The impetus behind this book can best be summarized with this quote: "When you are oppressed, how you survive your oppression is your greatest form of cultural capital." African American slaves and their descendants used food not only to feed themselves, but also to communicate the story of their origins in Ghana, the Congo, Angola, Senegambia, Nigeria, and many other places in west, central, and southeastern Africa. Of course, the majority of African Americans have at least some European ancestry, and the food traditions brought over by those ancestors, as well as the indigenous American cultures they interacted with, are also part of the story of African American food.

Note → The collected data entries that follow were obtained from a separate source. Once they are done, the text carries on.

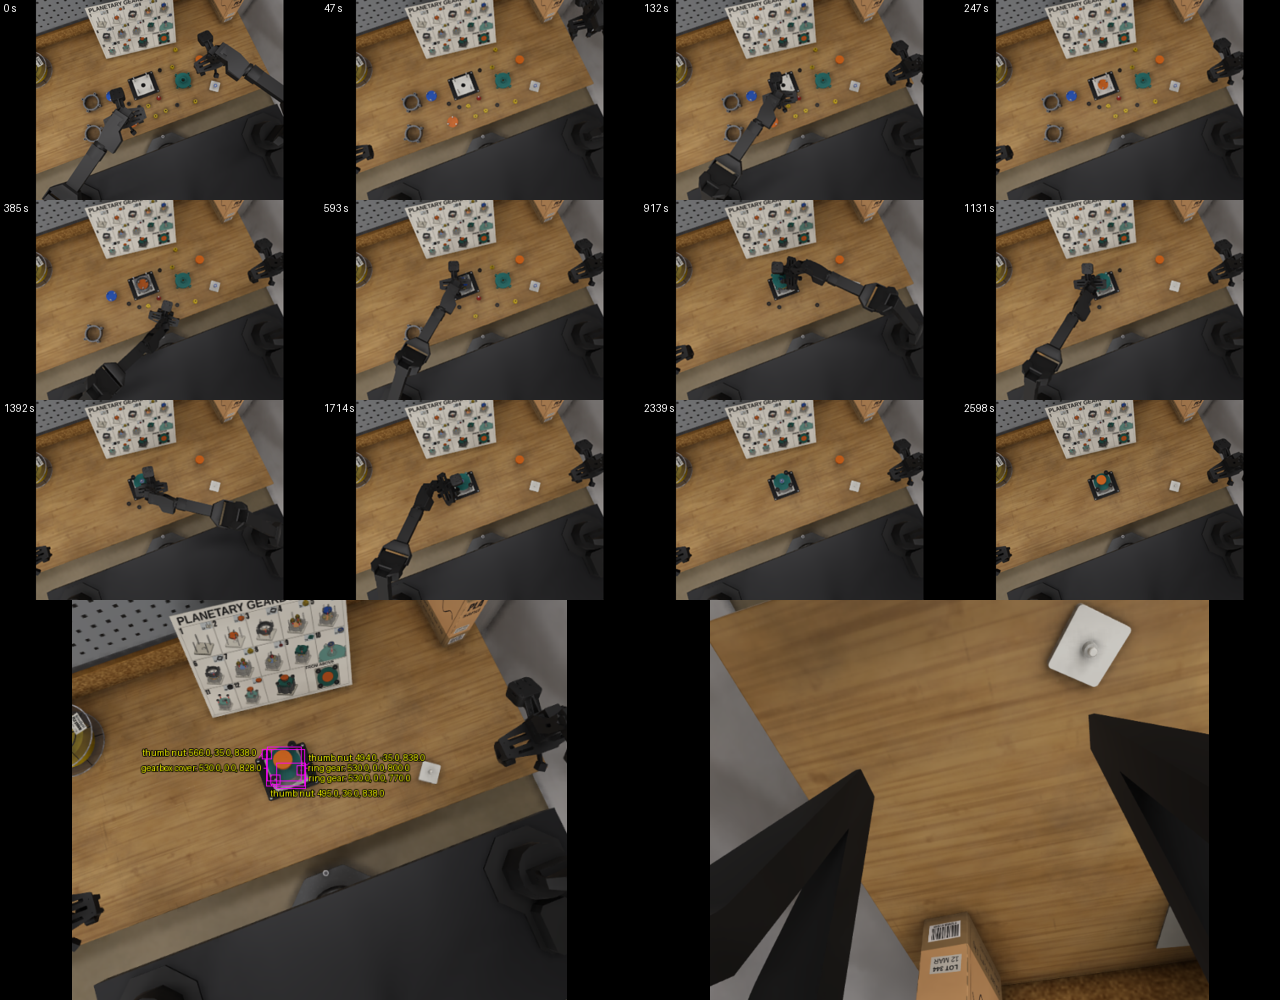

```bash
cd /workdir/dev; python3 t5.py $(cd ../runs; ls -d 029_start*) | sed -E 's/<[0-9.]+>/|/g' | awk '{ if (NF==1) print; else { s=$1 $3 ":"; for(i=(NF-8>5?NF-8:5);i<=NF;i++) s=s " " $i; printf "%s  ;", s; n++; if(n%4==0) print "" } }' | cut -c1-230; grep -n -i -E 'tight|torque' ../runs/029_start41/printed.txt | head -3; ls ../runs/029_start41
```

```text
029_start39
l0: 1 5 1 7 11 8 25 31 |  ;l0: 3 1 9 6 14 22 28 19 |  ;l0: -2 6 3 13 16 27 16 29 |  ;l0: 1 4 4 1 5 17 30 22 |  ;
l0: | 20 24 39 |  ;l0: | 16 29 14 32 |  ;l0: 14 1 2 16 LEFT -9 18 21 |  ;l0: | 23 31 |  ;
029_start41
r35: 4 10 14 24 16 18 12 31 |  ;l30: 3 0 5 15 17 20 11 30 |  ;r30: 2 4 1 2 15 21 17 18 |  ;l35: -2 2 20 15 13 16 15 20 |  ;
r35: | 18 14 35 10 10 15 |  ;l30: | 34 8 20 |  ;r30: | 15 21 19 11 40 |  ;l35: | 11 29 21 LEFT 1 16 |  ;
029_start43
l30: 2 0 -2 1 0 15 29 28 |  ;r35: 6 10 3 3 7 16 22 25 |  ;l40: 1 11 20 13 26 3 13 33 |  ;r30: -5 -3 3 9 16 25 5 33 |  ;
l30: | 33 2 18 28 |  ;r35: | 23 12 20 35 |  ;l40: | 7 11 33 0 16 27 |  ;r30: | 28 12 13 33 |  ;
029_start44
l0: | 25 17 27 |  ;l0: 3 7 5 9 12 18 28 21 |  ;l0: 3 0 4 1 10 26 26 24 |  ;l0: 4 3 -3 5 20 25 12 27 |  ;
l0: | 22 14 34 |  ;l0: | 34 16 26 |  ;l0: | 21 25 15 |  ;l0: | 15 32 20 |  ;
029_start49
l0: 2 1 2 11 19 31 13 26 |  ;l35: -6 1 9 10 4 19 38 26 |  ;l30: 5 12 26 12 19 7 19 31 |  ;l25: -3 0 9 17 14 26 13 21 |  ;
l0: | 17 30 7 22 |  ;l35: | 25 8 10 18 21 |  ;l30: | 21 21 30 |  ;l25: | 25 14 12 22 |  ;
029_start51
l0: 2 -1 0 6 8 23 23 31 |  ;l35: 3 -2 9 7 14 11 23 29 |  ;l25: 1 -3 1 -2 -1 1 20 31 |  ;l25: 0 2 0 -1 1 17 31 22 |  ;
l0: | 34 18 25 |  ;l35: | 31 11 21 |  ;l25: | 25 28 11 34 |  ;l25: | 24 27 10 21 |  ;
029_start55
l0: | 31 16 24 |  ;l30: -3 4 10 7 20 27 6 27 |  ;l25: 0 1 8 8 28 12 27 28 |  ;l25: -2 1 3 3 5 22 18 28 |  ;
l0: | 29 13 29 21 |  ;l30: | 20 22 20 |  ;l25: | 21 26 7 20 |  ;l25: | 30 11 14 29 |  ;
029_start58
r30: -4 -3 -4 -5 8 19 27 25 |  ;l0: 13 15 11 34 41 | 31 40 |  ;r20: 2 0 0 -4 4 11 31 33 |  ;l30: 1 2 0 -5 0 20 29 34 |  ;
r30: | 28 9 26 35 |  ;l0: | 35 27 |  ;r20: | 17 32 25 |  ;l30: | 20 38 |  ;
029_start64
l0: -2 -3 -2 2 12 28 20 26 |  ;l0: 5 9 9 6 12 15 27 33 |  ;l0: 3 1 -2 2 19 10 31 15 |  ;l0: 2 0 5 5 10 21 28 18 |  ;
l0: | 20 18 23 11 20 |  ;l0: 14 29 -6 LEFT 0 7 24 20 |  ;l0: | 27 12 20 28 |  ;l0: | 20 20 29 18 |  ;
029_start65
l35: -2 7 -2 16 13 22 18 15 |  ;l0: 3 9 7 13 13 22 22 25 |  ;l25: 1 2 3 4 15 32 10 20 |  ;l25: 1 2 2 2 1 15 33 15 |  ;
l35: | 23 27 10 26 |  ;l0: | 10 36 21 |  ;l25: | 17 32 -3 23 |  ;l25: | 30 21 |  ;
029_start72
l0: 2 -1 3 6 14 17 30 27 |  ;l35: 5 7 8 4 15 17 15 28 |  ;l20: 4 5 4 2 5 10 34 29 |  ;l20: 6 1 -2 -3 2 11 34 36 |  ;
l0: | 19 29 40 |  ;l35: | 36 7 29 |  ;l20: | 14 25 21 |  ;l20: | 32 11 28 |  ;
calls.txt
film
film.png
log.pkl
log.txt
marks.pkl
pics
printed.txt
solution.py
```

Twitty tells this story as part of his journey into his genealogy. (While modern DNA testing has helped many tease out ancestry that was obscured by captivity, some holes still remain.) He goes backward in time, beginning with his own childhood in D.C. and his first inklings of his family's food culture, and ends up in both Liverpool, England (the site where many slave ships were built and financed), and describes a friend's "reverse Middle Passage" to Ghana. At every point, he sees a contribution to the food legacy he inherited.
Twitty is a terrific writer and kept me engrossed as he told the painful story of slavery, both in his family and in the country writ large. (He also, not incidentally, gives some of the clearest descriptions of the rituals and meaning behind Judaism, the religion he converted to). Warning: don't read Chapter 17 in public; it's here that he explores the auction block, and it wouldn't be surprising if you started tearing up while reading it.
Brilliant, thought-provoking......AND a easy-reading style that makes turning the pages of this magnificent book about identity, history, and finally finding and appreciating your own self and culture addictive.